Madagaskar Gebirge und Reisfelder
Reisfelder am Rande der Berge

Es ertönt ein polyphones Trompeten, ein Kreischen als würde man auf einem Grashalm pfeifen oder Feuerwerkskörper in den Himmel jagen. Die gellenden Schreie durchdringen Mark, Bein und den ganzen Wald. "Halt! Bis hierhin und nicht weiter!", heißt das, und das Naturreservat bei Andasibe ist der einzige Ort auf der Welt, an dem man die unheimlichen Laute hören und diese Geschöpfe bestaunen kann.

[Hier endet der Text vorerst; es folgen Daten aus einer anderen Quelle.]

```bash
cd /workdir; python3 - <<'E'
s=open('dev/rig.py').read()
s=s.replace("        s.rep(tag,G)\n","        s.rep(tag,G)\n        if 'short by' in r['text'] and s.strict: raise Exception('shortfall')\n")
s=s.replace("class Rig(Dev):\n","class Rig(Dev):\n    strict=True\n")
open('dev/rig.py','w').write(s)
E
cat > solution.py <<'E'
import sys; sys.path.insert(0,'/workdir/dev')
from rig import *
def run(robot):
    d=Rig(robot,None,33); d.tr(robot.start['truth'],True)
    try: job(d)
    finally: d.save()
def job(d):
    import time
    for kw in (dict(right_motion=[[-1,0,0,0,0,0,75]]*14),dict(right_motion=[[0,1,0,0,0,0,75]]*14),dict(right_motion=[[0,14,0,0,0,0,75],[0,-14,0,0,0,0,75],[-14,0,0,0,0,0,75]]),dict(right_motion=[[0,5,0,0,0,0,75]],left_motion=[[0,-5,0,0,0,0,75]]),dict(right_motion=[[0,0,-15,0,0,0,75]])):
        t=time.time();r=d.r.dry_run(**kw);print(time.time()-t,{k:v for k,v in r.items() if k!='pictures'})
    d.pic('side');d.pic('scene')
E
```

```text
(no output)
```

Mahnmale in der roten Erde

Babakoto, Vetter, wird der Indri, der mit außergewöhnlichem Gesang sein Revier markiert, von den Madagassen genannt. Sie verehren den größten aller Lemuren als Wiedergeburt ihrer Ahnen. Der Primat mit dem grauen flauschigen Pelz, dem Stummelschwanz, dem schwarzen Fuchsgesicht und den Pinselohren wird bis zu neunzig Zentimeter groß und manchmal sechzig Jahre alt. Ein ausgewachsener Indri frisst zwei Kilo am Tag und stellt sich seinen Nahrungscocktail aus dem Laub und den Früchten vierzig verschiedener Bäume zusammen. Ohne diesen speziellen Mix stirbt er. Ein Umstand, der verhindert, dass aus dem Indri jemals ein Zoo-Tier wird.

Madagaskar Familie im Hochland
Eine Familie im Andringitra-Gebirge

Vom tropischen Regenwald auf Madagaskar, dem Lebensraum des Indris, ist nur mehr ein schmaler Streifen zwischen der Ostküste und dem Hochland übrig. Mehr als neunzig Prozent des gesamten Inselwaldes wurde in den vergangenen Jahrzehnten durch massives Abholzen und Brandrodung vernichtet. Die Holzkohlegewinnung, oftmals einzige Einnahmequelle für die Ärmsten der Bevölkerung, und der Wanderfeldbau tragen zur weiteren Zerstörung des Ökosystems bei. Auf dem Weg nach Süden sieht man einzelne Bäume wie Mahnmale aus der kahlen roten Erde ragen.